A third result is that in the short run, physical capital per unit of output is decreased by net immigration, but in the medium to long run, businesses expand their equipment and physical plant proportionally to their increase in production, Peri said.

Peri was traveling out of the country Aug. 30 and was unavailable for comment on his report.

Immigrants Tend to Take Different Occupations

Already well documented is that U.S.-born workers and immigrants tend to take different occupations, Peri said. Among less-educated workers, those born in the United States tend to have jobs in manufacturing or mining, while immigrants tend to have jobs in personal services and agriculture. Among more-educated workers, U.S.-born workers tend to work as managers, teachers, and nurses while immigrants tend to work as engineers, scientists, and doctors, he said.

Because those born in the United States have relatively better English language skills, they tend to specialize in communication tasks, Peri said. “Immigrants tend to specialize in other tasks, such as manual labor,’’ he wrote.

“The share of immigrants among the less educated is strongly correlated with the extent of U.S.-born worker specialization in communication tasks,’’ Peri wrote in the report titled “The Effect of Immigrants on U.S. Employment and Productivity.’’

“In states with a heavy concentration of less-educated immigrants, U.S.-born workers have migrated toward more communication-intensive occupations. Those jobs pay higher wages than manual jobs, so such a mechanism has stimulated the productivity of workers born in the United States and generated new employment opportunities,’’ Peri said.

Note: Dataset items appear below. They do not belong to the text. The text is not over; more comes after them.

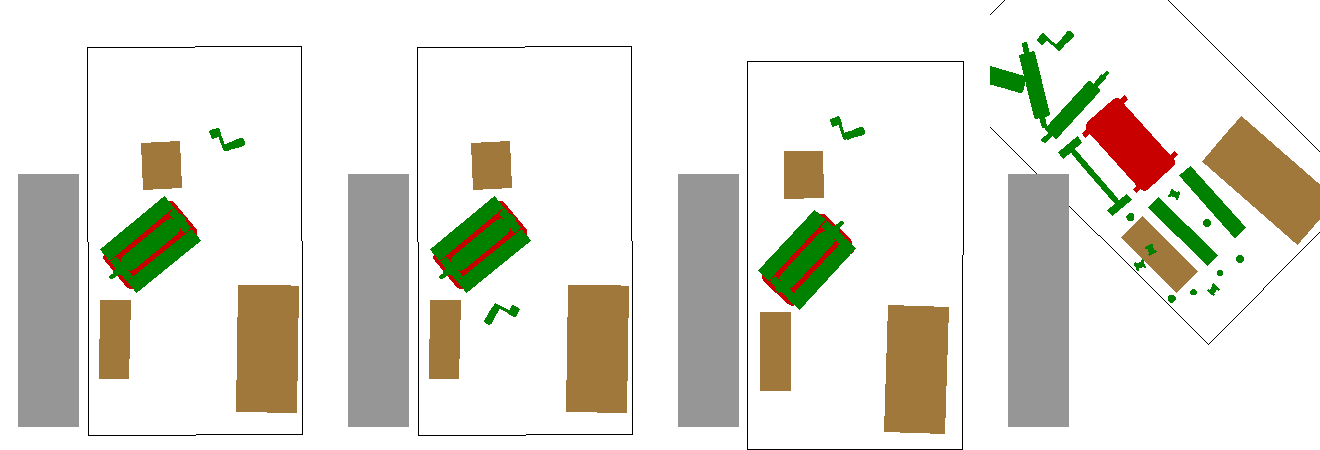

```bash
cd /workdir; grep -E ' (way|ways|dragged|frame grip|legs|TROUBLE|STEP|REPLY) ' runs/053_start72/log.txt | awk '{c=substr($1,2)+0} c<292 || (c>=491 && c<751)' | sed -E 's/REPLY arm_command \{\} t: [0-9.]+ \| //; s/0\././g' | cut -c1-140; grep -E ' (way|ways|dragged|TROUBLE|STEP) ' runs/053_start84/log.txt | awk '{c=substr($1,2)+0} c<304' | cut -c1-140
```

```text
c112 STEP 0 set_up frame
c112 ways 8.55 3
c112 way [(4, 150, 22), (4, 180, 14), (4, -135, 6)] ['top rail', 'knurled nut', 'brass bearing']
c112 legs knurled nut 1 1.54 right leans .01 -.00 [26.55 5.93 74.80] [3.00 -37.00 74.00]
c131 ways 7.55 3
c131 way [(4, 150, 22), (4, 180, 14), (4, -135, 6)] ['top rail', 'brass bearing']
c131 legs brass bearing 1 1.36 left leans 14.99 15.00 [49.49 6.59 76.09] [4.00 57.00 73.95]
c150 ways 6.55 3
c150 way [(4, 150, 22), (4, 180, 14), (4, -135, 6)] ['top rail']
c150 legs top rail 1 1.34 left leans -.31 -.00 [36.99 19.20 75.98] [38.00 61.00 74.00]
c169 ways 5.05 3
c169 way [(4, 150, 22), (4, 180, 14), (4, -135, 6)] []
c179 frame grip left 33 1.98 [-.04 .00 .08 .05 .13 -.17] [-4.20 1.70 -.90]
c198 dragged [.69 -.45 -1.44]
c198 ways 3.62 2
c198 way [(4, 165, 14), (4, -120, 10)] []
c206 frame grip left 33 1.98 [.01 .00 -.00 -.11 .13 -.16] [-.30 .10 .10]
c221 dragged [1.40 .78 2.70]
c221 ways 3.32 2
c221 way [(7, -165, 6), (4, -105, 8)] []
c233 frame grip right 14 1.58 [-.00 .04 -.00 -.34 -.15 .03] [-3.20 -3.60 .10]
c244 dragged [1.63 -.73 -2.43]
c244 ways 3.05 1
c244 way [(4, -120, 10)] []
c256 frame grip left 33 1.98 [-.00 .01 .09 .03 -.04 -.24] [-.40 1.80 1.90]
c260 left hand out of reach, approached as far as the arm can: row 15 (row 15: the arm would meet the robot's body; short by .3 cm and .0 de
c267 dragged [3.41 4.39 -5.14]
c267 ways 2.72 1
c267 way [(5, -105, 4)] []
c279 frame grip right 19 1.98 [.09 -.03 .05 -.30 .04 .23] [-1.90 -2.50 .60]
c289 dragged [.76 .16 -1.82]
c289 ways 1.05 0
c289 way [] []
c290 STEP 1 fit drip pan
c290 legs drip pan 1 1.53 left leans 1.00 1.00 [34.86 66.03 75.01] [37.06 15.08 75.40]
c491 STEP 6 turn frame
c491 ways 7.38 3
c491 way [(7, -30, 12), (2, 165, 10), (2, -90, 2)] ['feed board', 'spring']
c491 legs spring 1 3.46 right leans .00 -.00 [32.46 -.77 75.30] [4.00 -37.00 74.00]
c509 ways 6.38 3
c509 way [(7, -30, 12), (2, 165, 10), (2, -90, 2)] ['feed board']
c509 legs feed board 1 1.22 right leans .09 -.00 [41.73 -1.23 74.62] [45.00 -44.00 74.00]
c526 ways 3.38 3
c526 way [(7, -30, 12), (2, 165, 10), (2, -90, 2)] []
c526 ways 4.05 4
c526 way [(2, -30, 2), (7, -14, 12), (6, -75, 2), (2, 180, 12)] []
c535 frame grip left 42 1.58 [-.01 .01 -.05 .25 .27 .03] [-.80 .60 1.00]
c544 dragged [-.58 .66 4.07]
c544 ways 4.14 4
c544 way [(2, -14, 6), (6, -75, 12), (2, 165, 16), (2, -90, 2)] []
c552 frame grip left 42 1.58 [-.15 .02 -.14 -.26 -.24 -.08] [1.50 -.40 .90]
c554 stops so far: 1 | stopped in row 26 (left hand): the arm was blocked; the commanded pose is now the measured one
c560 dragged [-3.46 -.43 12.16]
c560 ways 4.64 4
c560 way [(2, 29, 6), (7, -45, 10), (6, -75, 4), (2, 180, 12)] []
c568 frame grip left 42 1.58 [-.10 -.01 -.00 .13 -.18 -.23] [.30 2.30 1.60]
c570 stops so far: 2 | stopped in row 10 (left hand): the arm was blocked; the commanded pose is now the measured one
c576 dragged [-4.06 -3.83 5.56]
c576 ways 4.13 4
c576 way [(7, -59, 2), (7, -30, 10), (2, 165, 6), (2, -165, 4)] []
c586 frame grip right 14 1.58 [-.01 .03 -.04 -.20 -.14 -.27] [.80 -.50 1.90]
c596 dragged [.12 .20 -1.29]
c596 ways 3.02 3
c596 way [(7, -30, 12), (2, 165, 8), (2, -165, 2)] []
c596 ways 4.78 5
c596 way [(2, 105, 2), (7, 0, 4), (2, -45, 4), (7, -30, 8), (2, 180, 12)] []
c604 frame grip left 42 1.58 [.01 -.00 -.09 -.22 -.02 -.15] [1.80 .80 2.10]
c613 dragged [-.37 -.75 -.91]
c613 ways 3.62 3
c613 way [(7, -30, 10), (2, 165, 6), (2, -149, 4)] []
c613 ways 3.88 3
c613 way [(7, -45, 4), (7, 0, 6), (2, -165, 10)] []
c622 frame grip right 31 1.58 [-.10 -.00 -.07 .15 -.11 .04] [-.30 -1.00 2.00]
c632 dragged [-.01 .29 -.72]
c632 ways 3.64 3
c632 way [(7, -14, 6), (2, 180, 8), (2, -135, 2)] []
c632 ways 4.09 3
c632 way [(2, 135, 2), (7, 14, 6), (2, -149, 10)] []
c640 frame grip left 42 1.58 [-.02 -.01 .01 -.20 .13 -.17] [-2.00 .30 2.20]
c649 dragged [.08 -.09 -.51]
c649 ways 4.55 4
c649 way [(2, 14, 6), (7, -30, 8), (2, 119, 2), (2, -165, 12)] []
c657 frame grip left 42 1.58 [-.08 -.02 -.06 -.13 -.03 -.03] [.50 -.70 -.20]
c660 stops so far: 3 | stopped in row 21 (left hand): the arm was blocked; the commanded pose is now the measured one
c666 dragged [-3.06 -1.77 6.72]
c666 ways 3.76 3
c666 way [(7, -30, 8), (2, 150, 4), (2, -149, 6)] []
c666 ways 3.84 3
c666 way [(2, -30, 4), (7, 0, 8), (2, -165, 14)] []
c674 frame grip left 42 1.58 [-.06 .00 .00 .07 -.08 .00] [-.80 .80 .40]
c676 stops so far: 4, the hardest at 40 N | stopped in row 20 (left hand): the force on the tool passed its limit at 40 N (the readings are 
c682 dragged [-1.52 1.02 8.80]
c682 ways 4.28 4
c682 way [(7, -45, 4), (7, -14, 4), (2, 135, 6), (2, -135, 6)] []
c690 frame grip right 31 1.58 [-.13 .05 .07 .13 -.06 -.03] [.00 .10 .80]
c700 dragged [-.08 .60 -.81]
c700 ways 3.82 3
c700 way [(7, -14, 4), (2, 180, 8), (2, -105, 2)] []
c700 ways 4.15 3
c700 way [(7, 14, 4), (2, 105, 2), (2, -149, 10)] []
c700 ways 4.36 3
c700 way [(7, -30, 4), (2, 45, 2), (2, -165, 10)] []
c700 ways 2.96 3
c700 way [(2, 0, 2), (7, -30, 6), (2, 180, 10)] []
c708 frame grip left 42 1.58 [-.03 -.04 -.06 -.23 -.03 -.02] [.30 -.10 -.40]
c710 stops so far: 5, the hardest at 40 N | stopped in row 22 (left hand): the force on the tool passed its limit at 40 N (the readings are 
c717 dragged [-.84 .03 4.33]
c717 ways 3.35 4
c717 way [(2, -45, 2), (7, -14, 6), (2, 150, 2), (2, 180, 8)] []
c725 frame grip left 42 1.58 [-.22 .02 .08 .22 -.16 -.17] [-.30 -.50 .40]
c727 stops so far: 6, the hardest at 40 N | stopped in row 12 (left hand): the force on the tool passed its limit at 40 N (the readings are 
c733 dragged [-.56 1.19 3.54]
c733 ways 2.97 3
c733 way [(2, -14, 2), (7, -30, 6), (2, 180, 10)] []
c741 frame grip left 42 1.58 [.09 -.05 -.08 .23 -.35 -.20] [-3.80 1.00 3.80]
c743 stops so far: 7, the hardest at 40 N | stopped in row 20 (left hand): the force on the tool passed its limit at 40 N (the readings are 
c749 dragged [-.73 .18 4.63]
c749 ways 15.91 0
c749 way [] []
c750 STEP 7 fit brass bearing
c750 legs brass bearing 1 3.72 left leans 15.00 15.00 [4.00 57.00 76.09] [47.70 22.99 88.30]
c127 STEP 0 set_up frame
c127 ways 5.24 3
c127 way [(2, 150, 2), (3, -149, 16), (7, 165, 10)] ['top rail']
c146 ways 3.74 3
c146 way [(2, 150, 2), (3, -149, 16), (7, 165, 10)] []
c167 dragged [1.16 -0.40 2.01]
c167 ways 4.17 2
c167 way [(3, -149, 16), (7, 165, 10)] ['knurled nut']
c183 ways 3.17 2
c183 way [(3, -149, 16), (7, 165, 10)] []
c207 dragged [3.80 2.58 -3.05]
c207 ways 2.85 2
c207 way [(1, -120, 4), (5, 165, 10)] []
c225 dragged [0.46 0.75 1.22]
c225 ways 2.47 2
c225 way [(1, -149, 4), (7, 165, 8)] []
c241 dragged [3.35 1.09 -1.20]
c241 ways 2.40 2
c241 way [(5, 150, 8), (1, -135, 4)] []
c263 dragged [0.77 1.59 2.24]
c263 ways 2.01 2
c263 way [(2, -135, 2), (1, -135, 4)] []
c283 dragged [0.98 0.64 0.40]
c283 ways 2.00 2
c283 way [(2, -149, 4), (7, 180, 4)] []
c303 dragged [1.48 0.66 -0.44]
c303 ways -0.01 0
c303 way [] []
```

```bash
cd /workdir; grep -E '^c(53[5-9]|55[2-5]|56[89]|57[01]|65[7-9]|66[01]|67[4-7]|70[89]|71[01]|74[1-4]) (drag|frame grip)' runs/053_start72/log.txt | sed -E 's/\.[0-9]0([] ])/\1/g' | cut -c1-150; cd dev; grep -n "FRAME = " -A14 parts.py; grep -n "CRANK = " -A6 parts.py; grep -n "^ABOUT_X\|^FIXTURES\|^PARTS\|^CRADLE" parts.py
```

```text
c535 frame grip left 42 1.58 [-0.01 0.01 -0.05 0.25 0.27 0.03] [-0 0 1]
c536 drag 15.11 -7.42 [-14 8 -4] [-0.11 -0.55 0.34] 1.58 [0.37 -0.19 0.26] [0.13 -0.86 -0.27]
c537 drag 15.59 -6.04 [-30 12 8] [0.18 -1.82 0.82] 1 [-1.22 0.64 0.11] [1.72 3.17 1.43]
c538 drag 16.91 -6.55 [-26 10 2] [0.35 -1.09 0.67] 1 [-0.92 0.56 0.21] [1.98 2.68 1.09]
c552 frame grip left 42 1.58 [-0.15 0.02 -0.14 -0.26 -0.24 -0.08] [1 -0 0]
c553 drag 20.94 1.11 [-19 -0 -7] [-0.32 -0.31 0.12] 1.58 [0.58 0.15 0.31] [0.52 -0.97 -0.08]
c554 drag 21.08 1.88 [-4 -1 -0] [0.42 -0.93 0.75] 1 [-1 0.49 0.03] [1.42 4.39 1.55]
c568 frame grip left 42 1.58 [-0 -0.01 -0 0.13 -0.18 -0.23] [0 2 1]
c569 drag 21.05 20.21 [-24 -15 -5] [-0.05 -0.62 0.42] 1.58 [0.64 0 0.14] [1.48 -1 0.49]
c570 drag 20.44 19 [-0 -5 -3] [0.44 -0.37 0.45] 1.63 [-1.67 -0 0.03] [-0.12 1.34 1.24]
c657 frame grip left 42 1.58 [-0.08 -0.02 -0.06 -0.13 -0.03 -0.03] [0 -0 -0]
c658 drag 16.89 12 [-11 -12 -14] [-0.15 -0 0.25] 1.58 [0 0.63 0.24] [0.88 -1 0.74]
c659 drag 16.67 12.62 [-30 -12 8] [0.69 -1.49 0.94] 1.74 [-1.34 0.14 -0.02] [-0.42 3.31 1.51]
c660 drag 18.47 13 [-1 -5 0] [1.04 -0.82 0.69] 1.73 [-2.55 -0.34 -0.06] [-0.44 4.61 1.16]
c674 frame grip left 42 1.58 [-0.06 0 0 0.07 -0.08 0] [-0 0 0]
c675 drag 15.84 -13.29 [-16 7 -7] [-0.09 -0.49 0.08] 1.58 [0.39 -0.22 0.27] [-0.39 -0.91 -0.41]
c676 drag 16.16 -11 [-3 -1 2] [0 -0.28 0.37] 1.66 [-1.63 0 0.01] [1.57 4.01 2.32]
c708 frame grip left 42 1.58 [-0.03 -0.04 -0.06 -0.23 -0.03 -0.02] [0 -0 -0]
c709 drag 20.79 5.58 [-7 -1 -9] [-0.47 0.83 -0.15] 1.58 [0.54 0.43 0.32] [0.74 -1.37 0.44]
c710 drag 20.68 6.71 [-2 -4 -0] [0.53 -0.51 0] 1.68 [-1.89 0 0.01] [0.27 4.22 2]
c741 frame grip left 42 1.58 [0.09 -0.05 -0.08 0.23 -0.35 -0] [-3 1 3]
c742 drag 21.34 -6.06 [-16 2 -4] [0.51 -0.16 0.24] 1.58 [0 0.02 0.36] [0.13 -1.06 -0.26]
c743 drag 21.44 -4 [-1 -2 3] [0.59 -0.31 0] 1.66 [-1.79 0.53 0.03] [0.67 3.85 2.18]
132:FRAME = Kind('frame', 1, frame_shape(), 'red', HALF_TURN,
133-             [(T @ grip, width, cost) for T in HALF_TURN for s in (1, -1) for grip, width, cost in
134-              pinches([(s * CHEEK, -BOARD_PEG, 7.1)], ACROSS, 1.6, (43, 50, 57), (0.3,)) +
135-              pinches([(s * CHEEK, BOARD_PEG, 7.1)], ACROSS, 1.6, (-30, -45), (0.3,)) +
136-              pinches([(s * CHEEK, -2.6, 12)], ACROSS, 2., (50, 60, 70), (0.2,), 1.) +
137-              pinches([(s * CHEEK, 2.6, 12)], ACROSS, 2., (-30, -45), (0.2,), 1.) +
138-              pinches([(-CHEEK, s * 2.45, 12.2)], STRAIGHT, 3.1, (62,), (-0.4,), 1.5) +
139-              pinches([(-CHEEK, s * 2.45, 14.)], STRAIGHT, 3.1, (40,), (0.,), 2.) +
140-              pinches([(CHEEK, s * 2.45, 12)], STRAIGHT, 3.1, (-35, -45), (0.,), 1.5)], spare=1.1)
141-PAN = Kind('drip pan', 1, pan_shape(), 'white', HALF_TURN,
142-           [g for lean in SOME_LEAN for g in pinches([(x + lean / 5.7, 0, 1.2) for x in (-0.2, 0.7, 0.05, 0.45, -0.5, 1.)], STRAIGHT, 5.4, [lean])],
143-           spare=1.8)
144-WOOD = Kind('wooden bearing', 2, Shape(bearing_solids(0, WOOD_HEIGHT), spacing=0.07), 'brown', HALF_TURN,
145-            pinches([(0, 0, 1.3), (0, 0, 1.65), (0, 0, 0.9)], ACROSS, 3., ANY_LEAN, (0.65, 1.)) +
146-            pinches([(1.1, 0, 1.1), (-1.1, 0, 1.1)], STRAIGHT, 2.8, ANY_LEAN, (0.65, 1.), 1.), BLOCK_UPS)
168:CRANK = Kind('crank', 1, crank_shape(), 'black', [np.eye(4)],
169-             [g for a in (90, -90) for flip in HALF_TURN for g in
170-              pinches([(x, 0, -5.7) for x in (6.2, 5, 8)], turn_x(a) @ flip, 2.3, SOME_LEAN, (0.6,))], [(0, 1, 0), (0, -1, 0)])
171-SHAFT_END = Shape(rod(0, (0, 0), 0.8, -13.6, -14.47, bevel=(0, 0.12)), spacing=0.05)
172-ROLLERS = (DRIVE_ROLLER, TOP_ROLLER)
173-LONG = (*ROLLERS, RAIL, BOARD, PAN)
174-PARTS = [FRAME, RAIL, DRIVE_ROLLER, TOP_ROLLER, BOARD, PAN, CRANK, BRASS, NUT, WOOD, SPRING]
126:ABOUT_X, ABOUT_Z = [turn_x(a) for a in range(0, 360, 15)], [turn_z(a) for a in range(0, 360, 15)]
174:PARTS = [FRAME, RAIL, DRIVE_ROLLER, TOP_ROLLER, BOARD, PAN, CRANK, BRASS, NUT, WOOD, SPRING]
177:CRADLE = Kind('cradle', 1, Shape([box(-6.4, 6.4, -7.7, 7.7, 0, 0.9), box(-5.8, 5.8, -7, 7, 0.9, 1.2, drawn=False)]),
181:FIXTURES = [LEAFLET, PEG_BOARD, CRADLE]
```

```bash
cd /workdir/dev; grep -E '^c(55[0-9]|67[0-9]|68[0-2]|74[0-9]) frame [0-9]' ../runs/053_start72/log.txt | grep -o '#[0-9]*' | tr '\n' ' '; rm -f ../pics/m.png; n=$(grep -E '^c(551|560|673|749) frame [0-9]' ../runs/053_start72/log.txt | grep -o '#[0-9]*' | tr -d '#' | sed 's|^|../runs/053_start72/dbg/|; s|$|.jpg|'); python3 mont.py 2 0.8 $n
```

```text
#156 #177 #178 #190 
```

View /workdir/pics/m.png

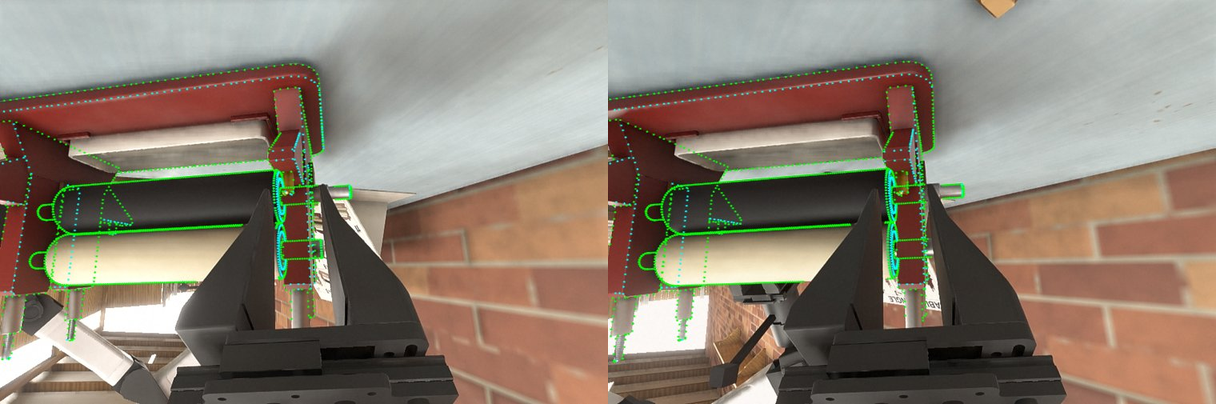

This “typically pushes U.S.-born workers toward better-paying jobs, enhances the efficiency of production, and creates jobs,’’ Peri said. Task specialization, however, may involve adopting different techniques or managerial procedures and renovating or replacing capital equipment. “Hence, it takes some years to be fully realized,’’ he said.

As we celebrate this Labor Day, let us thank all workers, and do each justice, whatever their background, origin, or line of work. May our Lord bless all our labor.

I pray for the employed, that they may work as unto Thee and not unto men. I pray for the unemployed, that they may find work and be saved from despondency. Be Thou their strength in adversity. — an excerpt from A General Intercession from A Book of Devotions and Prayers According to the Use of the Polish National Catholic Church.